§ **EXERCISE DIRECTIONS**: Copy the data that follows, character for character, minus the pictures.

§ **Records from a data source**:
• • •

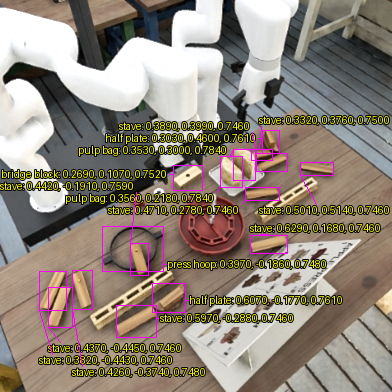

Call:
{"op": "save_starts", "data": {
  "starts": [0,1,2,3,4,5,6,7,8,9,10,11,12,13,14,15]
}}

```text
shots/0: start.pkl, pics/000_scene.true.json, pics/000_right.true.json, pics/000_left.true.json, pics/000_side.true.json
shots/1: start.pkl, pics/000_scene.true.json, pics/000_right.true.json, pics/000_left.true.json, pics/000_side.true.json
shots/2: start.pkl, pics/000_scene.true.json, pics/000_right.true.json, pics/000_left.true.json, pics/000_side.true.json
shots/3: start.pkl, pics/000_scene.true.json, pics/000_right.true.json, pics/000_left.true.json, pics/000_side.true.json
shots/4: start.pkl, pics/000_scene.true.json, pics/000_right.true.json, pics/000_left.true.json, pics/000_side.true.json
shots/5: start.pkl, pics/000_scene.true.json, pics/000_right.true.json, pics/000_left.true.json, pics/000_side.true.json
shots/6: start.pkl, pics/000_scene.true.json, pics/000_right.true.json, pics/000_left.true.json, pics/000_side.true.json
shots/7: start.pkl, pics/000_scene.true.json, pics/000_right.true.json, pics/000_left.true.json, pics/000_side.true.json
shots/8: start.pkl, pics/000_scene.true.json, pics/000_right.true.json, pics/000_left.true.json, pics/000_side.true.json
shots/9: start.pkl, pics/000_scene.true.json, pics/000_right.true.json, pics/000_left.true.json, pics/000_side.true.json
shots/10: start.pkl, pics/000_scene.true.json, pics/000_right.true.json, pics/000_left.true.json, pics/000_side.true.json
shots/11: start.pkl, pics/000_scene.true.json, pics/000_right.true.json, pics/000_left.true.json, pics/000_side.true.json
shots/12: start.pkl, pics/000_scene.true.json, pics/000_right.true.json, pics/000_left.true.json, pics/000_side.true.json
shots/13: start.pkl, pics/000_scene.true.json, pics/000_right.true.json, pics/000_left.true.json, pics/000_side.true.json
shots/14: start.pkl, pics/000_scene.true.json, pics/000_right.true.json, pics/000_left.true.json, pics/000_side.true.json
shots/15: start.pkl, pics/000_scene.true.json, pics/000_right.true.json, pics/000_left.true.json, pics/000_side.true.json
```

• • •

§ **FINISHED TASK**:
Call:
{"op": "save_starts", "data": {
  "starts": [0,1,2,3,4,5,6,7,8,9,10,11,12,13,14,15]
}}

```text
shots/0: start.pkl, pics/000_scene.true.json, pics/000_right.true.json, pics/000_left.true.json, pics/000_side.true.json
shots/1: start.pkl, pics/000_scene.true.json, pics/000_right.true.json, pics/000_left.true.json, pics/000_side.true.json
shots/2: start.pkl, pics/000_scene.true.json, pics/000_right.true.json, pics/000_left.true.json, pics/000_side.true.json
shots/3: start.pkl, pics/000_scene.true.json, pics/000_right.true.json, pics/000_left.true.json, pics/000_side.true.json
shots/4: start.pkl, pics/000_scene.true.json, pics/000_right.true.json, pics/000_left.true.json, pics/000_side.true.json
shots/5: start.pkl, pics/000_scene.true.json, pics/000_right.true.json, pics/000_left.true.json, pics/000_side.true.json
shots/6: start.pkl, pics/000_scene.true.json, pics/000_right.true.json, pics/000_left.true.json, pics/000_side.true.json
shots/7: start.pkl, pics/000_scene.true.json, pics/000_right.true.json, pics/000_left.true.json, pics/000_side.true.json
shots/8: start.pkl, pics/000_scene.true.json, pics/000_right.true.json, pics/000_left.true.json, pics/000_side.true.json
shots/9: start.pkl, pics/000_scene.true.json, pics/000_right.true.json, pics/000_left.true.json, pics/000_side.true.json
shots/10: start.pkl, pics/000_scene.true.json, pics/000_right.true.json, pics/000_left.true.json, pics/000_side.true.json
shots/11: start.pkl, pics/000_scene.true.json, pics/000_right.true.json, pics/000_left.true.json, pics/000_side.true.json
shots/12: start.pkl, pics/000_scene.true.json, pics/000_right.true.json, pics/000_left.true.json, pics/000_side.true.json
shots/13: start.pkl, pics/000_scene.true.json, pics/000_right.true.json, pics/000_left.true.json, pics/000_side.true.json
shots/14: start.pkl, pics/000_scene.true.json, pics/000_right.true.json, pics/000_left.true.json, pics/000_side.true.json
shots/15: start.pkl, pics/000_scene.true.json, pics/000_right.true.json, pics/000_left.true.json, pics/000_side.true.json
```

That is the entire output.